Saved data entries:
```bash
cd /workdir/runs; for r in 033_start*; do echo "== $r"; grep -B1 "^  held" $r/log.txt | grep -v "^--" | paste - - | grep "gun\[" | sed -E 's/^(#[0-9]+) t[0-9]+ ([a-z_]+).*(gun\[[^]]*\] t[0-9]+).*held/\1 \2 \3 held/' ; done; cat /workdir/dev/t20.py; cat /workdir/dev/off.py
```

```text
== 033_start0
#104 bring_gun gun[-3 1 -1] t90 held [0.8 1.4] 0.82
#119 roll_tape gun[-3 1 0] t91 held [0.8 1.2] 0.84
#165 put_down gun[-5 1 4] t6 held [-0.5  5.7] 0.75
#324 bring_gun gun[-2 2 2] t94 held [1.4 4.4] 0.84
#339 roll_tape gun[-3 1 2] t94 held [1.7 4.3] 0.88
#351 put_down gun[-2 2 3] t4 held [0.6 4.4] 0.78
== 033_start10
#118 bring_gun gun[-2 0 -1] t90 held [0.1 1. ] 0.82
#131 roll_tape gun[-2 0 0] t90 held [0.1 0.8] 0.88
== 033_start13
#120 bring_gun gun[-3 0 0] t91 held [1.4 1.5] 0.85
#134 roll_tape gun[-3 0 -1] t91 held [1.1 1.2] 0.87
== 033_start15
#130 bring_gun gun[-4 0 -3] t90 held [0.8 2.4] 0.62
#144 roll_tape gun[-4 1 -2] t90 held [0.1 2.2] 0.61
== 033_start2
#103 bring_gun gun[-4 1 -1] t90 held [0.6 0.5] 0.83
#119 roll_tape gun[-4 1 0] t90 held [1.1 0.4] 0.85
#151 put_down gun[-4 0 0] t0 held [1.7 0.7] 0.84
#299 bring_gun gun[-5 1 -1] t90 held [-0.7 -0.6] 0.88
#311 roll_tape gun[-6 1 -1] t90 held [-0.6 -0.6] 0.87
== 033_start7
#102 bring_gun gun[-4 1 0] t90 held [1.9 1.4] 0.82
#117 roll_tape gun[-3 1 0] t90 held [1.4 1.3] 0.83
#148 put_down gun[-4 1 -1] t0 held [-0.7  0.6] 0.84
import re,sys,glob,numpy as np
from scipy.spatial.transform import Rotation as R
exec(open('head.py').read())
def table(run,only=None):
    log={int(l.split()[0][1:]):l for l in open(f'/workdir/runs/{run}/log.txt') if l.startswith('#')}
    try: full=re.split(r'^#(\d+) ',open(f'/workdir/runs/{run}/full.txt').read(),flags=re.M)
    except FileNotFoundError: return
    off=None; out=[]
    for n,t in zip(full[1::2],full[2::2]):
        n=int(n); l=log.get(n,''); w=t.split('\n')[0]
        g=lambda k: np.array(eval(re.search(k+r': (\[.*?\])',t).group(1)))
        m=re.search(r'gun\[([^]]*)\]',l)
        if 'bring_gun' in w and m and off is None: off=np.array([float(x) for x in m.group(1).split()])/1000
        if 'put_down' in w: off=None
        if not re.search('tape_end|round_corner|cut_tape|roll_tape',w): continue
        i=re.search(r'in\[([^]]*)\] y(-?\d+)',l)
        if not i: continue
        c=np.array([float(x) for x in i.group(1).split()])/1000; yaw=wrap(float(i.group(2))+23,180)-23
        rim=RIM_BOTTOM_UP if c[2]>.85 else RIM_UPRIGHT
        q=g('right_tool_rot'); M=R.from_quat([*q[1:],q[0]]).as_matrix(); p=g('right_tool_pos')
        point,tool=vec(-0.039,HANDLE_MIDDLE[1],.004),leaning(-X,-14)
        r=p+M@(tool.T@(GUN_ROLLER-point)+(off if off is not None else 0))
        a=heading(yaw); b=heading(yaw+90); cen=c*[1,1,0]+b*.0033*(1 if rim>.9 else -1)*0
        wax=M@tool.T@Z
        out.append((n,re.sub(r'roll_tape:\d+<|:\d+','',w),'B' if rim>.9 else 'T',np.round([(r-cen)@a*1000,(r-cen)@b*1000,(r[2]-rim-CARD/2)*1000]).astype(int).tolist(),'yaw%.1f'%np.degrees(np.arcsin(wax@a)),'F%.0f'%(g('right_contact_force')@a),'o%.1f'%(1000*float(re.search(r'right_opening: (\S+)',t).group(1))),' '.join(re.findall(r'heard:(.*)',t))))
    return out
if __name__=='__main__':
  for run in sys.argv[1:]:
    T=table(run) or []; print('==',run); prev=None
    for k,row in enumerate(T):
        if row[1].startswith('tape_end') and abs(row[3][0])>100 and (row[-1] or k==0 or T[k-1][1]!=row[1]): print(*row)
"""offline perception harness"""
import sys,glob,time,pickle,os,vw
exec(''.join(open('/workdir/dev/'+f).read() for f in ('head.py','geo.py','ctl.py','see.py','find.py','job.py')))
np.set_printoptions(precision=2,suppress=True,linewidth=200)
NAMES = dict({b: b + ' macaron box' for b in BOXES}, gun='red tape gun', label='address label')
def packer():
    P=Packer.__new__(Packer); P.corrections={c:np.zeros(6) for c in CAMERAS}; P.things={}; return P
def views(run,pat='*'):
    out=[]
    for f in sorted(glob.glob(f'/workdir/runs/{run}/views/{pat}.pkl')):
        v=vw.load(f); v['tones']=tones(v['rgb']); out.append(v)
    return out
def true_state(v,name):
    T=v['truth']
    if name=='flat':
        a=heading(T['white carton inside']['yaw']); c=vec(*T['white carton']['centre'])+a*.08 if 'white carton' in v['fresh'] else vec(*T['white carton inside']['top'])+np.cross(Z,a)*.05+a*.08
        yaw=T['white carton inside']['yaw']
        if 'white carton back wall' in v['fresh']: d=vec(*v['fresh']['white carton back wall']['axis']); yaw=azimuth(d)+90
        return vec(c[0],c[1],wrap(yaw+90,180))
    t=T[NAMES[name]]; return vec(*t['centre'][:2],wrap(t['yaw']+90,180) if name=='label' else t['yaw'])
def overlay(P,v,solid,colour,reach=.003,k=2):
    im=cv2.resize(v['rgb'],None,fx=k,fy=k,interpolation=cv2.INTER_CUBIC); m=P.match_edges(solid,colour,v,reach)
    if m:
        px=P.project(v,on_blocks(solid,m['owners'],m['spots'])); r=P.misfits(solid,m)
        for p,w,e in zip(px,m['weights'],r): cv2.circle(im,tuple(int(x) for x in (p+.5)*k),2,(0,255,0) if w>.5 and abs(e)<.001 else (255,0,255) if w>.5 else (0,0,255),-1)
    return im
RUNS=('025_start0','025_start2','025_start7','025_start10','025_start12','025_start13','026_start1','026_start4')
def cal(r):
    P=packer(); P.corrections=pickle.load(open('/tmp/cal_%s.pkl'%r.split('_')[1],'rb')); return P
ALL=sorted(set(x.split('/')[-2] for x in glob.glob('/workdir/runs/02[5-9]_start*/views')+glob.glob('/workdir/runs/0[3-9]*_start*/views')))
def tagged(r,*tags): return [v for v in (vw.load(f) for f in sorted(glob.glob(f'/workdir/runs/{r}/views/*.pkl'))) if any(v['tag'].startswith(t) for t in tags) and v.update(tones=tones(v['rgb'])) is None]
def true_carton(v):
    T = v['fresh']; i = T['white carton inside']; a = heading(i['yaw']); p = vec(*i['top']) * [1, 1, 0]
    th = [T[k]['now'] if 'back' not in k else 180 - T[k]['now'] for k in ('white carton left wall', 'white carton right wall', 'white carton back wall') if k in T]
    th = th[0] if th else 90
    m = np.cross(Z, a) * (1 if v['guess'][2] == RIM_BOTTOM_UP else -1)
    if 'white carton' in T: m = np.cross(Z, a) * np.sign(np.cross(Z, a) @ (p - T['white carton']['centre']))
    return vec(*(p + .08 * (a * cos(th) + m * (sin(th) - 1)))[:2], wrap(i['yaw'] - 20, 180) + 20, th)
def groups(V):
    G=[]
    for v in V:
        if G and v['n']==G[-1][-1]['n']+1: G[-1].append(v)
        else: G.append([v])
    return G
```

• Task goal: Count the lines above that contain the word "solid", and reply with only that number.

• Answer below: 3